8月15日、有明アリーナは満員だった。パリ五輪以来2年ぶりに日本代表へ戻った八村塁が、開始15秒でミドルを決める。24秒後、河村勇輝のパスから3ポイント。11-0。場内の空気が、そこで一度変わった。マークした韓国のヨ・ジュンソクは「次元が違う」と話した。対策はしてきた。だが、実物は想像を超えていた。
勝敗そのものは、多くの人が織り込み済みだったはずだ。世界ランクは22対57。リベンジ、借りを返す、という言葉は試合前から出ていた。だが、始まったあとの主語は韓国ではなかった。
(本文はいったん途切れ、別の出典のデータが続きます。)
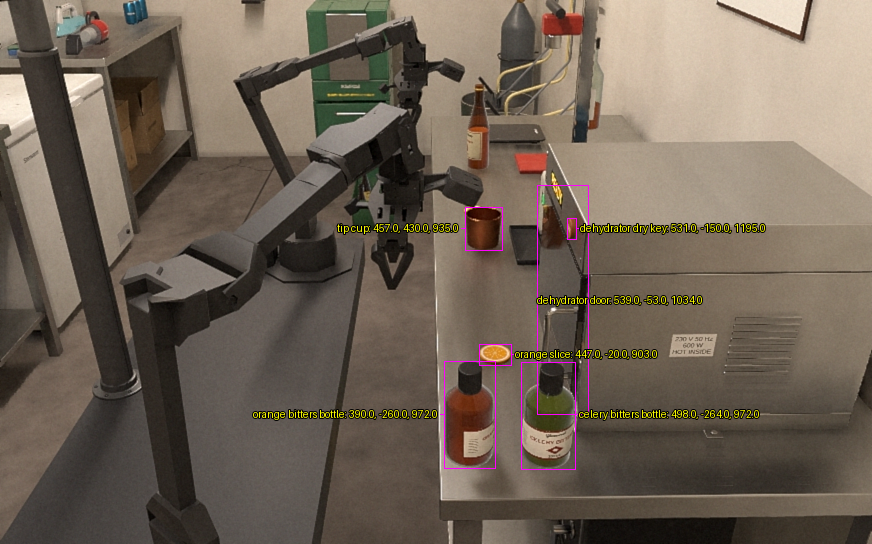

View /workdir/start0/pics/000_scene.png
想定どおりの勝敗の中で、想定外だったのが「えぐい」の密度だった。
八村は勝ったあとに、個人技の話を先に出さなかった。
「ケミストリーも崩さないようにしながら、プラスのパワーを出すことができた」
「課題としていた韓国の良いところを出させず、得点だけではなくやるべきことをしっかり抑えながらこの試合はできた」
破壊力を見せつつ、チームを壊さない。Window4を読み解く鍵は、すでに有明で本人が口にしていた。
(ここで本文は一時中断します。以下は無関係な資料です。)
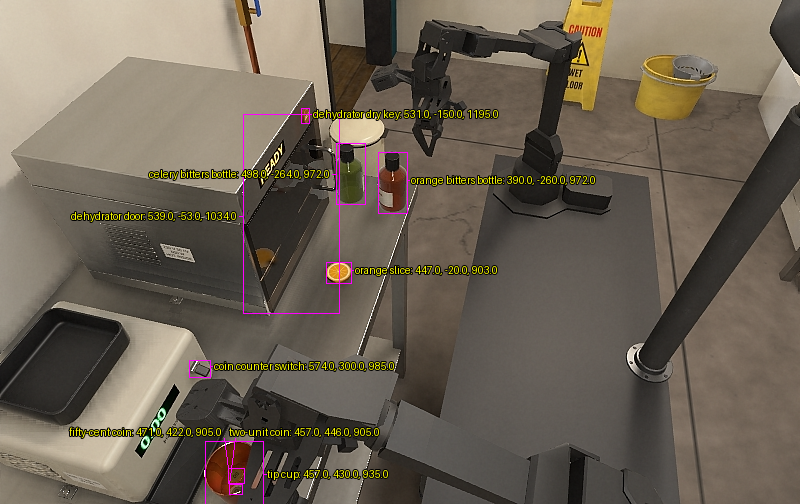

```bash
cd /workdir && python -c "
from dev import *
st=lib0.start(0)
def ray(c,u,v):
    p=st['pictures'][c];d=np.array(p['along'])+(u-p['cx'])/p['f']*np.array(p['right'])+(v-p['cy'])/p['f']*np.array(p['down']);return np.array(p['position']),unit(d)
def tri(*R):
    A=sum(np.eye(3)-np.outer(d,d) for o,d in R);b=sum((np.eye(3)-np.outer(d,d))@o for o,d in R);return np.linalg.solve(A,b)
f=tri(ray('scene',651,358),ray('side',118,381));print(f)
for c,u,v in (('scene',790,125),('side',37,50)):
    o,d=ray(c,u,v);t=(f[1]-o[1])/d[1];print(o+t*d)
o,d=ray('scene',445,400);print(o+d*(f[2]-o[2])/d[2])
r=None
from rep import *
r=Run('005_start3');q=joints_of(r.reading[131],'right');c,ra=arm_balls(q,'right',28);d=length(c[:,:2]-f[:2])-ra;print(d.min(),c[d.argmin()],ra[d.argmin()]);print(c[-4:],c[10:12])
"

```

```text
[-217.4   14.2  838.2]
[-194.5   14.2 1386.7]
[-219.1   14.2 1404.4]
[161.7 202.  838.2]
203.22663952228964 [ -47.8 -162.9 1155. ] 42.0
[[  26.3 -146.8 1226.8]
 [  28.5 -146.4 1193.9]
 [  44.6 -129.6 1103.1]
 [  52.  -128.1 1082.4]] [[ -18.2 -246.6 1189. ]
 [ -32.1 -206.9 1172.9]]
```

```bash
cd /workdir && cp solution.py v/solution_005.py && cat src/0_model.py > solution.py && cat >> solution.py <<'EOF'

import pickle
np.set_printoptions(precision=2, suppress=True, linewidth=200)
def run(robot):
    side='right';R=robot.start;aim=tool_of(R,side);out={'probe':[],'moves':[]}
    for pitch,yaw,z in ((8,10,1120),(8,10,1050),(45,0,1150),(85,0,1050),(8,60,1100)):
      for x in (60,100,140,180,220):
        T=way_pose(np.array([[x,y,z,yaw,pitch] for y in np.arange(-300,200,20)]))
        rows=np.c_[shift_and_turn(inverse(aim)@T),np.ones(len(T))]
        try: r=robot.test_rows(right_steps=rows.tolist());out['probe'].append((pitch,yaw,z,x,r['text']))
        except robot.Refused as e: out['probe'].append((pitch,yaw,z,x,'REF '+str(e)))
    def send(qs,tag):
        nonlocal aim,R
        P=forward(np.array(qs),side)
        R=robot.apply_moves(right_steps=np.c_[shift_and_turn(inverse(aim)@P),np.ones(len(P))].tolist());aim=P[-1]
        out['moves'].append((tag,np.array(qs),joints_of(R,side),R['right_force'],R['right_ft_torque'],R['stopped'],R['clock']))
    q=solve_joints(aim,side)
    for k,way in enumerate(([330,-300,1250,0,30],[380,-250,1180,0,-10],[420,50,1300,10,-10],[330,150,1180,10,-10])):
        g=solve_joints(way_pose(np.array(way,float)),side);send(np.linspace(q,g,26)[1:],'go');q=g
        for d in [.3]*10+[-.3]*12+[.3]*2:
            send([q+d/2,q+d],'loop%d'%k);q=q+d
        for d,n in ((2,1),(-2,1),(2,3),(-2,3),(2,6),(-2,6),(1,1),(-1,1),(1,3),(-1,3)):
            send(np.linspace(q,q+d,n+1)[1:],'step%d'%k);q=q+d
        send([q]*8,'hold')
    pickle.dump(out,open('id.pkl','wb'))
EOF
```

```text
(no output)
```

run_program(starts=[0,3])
3週間前のアウェー韓国戦は、後味の悪さを引きずっていた。2点差。「アジアの笛」と呼ばれた終盤の判定と、ターンオーバーの多さ。勝って当然と思われていた相手に落とした夜だった。有明は公式の再戦ではない。順位表には何も残らない。人が集まったのは、雪辱のためというより、2年ぶりに代表へ戻った八村を見るためだった。15日は八村と河村が先発し、点差はあっさり開いた。翌16日は、八村、西田優大、富永啓生が欠場しても、その形は残った。勝ったことより、勝ち方が残った2日間だった。
19日、八村はこう整理した。
「世界に通用するようなプレースタイルだと感じた」
「僕が入ることによって、みんなの自信になるような存在でありたい」
相手は韓国ではない、とも言った。Window4の相手はサウジアラビアとカタールである。
有明で分かったのは、韓国を倒したことではなかった。えぐさが、ケミストリーを崩さずにチームへ入ったこと。次に問われるのは、その破壊力を公式戦でも再現できるかどうかだった。